Scorn Review–Spoiler Free
What terrifies you? The pause right before the doctor gives you the test results? Maybe it’s the thought of a hand reaching from under the bed to close on a casually dangling foot. Or maybe it’s the idea of having to thrust your hand into a moist, mouthlike hole filled with who knows what…teeth, tendons or bones, perhaps. If any of this is making your pulse race a little, best to avoid Scorn, the new first person “shooter” from Ebb Software. But if you love dark, creepy, and uncomfortable experiences, Scorn might be the game you’ve been searching for.
What’s that Noise?
There are games with opaque narratives and minimal UIs, and then there’s Scorn. It takes the credo of directionless gameplay to a whole new level. Scorn doesn’t care if you get lost. It isn’t concerned that you missed a critical weapon or ammo pick up. There’s no kindly narrator or witty field recordings to fill you in on the story. Scorn’s gameplay mechanics aren’t entirely free from prompts, but beyond the absolute basics of alerting the player to an interactive object, everything else is subject to discovery, trial and error.
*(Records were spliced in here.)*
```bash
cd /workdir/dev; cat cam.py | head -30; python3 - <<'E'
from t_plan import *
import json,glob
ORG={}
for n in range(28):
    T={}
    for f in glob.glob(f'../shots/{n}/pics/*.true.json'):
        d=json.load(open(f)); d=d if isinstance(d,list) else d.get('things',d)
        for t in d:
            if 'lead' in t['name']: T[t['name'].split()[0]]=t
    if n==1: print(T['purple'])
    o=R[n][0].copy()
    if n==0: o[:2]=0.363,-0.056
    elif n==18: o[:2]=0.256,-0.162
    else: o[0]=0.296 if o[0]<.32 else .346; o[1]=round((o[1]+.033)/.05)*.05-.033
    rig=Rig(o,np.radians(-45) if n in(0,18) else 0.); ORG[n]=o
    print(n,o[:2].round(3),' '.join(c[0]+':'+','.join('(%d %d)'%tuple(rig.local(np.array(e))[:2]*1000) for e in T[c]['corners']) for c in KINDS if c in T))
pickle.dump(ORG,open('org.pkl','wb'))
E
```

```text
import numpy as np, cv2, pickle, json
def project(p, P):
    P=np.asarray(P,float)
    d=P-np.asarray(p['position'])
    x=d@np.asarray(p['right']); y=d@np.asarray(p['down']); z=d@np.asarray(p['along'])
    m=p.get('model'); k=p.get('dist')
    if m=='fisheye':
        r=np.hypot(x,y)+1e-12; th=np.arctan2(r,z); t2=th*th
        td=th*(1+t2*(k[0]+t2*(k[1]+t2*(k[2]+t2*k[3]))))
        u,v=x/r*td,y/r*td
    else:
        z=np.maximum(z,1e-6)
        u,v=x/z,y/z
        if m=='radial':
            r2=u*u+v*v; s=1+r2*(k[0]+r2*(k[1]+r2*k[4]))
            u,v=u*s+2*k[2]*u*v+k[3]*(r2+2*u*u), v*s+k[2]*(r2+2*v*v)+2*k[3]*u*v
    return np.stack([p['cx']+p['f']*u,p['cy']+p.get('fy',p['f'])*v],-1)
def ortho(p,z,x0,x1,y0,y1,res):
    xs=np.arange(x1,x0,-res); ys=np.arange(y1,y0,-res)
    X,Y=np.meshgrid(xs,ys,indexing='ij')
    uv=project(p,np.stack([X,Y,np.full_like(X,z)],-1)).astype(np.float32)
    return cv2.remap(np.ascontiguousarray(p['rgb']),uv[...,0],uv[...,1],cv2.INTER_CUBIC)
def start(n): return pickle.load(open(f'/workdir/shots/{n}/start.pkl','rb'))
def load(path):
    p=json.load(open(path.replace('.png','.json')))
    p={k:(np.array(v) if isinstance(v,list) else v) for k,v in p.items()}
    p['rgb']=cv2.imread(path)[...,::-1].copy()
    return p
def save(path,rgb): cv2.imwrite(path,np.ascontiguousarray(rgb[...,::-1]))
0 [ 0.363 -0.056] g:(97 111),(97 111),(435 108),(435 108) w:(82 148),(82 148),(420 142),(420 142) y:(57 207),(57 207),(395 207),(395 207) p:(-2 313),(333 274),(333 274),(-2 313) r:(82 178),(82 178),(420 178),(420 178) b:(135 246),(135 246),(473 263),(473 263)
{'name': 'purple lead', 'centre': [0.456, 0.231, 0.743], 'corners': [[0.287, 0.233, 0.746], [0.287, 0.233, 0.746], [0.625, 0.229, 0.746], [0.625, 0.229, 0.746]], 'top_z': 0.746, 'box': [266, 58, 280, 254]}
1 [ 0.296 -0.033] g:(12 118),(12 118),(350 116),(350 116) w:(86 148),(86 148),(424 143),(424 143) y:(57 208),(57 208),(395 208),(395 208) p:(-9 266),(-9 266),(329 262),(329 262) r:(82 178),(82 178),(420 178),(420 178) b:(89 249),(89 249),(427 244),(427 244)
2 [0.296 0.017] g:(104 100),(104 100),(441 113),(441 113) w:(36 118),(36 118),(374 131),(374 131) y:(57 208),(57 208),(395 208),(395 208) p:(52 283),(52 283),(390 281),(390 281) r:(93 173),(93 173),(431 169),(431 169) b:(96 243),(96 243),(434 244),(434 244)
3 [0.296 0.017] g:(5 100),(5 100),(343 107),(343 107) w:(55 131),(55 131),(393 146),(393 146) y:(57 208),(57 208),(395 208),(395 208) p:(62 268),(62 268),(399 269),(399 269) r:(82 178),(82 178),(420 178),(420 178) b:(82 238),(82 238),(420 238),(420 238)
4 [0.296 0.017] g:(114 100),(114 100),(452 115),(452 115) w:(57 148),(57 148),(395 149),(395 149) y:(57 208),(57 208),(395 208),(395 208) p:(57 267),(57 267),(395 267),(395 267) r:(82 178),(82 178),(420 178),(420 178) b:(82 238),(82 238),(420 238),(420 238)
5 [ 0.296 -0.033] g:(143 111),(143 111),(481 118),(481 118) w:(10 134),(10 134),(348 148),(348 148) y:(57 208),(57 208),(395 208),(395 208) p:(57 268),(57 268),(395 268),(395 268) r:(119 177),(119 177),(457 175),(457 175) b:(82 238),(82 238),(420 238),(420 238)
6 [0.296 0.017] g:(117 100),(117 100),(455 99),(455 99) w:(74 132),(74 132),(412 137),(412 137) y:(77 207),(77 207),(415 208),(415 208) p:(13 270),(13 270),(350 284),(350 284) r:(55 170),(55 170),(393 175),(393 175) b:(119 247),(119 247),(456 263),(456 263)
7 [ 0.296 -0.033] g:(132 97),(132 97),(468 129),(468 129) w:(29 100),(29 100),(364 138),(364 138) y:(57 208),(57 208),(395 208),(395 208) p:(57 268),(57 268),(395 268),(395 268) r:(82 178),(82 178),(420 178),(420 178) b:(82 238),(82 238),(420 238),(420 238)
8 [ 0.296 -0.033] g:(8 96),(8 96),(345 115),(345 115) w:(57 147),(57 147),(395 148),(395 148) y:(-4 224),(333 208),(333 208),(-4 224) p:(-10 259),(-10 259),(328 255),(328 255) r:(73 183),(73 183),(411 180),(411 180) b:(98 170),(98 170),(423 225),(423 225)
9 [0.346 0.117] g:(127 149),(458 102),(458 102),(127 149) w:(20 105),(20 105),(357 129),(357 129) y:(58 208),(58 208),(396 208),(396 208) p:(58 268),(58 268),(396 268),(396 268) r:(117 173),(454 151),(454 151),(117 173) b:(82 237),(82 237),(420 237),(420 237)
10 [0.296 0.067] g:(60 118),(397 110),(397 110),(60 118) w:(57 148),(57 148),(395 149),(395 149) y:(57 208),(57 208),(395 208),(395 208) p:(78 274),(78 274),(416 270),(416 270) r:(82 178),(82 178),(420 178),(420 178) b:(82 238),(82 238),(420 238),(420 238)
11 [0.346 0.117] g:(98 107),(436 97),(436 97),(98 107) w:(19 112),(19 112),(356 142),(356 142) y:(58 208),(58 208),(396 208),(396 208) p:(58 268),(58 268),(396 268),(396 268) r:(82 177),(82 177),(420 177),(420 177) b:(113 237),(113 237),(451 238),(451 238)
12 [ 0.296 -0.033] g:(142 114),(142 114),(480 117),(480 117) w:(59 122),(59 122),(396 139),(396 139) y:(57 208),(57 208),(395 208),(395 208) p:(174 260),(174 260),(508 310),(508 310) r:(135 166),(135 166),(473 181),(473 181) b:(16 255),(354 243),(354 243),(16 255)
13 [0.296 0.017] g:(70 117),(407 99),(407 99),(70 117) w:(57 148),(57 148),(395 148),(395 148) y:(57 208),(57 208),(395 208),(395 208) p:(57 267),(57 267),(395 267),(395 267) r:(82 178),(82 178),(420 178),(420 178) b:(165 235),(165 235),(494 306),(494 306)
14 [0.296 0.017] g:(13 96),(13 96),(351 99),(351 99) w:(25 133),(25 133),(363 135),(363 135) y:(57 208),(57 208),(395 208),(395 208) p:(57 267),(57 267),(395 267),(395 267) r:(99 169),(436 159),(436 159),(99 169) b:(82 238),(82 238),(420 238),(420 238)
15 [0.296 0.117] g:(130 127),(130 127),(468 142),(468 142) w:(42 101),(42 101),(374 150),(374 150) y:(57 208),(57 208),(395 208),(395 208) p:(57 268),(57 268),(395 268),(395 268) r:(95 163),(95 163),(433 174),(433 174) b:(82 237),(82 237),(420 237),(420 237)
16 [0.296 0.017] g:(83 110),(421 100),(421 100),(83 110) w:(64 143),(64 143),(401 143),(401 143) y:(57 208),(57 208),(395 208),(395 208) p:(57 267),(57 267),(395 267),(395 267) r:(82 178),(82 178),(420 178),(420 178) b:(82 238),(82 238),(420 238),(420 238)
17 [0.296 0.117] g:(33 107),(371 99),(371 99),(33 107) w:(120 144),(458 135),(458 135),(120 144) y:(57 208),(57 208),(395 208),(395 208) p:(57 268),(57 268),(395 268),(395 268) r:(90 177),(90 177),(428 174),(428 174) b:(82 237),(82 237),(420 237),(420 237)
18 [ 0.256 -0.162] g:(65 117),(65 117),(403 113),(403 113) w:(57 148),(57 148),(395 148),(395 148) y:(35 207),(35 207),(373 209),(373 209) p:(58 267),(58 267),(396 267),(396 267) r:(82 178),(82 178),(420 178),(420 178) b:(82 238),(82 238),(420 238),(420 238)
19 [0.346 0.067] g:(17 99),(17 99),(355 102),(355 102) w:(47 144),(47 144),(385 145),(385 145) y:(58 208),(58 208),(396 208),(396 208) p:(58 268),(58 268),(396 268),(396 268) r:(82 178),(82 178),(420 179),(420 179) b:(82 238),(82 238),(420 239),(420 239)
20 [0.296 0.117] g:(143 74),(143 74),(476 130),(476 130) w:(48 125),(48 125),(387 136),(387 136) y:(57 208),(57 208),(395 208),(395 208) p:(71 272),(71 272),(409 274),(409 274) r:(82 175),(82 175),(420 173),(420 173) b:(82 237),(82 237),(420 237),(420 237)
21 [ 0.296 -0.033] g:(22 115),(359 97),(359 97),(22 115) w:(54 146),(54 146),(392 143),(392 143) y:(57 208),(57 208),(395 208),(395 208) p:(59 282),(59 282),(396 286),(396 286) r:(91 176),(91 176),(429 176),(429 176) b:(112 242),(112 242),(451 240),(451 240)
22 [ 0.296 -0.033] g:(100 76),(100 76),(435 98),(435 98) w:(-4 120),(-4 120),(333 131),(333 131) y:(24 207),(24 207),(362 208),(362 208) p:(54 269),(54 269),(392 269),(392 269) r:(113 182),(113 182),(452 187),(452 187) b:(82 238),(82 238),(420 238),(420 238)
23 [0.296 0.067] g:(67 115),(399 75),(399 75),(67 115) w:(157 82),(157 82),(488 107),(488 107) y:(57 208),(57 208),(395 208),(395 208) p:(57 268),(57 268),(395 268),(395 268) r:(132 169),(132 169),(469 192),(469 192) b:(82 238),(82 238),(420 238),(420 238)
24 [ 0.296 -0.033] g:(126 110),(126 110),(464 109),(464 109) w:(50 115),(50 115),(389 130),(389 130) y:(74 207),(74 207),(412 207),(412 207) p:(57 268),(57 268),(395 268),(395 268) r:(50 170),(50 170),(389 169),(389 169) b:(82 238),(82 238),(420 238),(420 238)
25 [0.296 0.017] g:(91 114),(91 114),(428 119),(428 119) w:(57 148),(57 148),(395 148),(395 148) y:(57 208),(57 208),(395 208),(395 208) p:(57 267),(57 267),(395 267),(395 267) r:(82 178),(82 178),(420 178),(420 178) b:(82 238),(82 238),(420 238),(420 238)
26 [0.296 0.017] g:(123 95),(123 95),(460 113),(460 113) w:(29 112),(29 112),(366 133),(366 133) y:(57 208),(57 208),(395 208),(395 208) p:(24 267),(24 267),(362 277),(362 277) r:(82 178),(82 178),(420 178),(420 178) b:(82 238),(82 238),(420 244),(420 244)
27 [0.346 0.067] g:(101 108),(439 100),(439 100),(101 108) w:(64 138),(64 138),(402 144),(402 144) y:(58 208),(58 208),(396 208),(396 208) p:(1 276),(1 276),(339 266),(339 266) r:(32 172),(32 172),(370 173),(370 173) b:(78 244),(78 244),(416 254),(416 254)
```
Scorn is a first person game, and there is some shooting, but it isn’t a “first person shooter.” Nor is it, strictly speaking, one of those pixel-hunting adventure games. There are, however, puzzles. Lots of them, and they gate your progress through the game and world. Solving them is also the key to survival, because shooting sure isn’t in most cases.
Commitment to a Vision
Whether you call it biomechanical or biopunk or Giger-esque, Scorn is first and foremost an aesthetic experiment, a long and ardor-filled love song to artists H.R. Giger and Zdzislaw Beksinski. If neither of those names are familiar, rest assured you know their work. If you’ve seen the original Alien film, you’ve seen Giger’s designs. His art fuses recognizable elements of biology — bones, sinew, coils of intestines — and mechanical structures like locks and gears and doors.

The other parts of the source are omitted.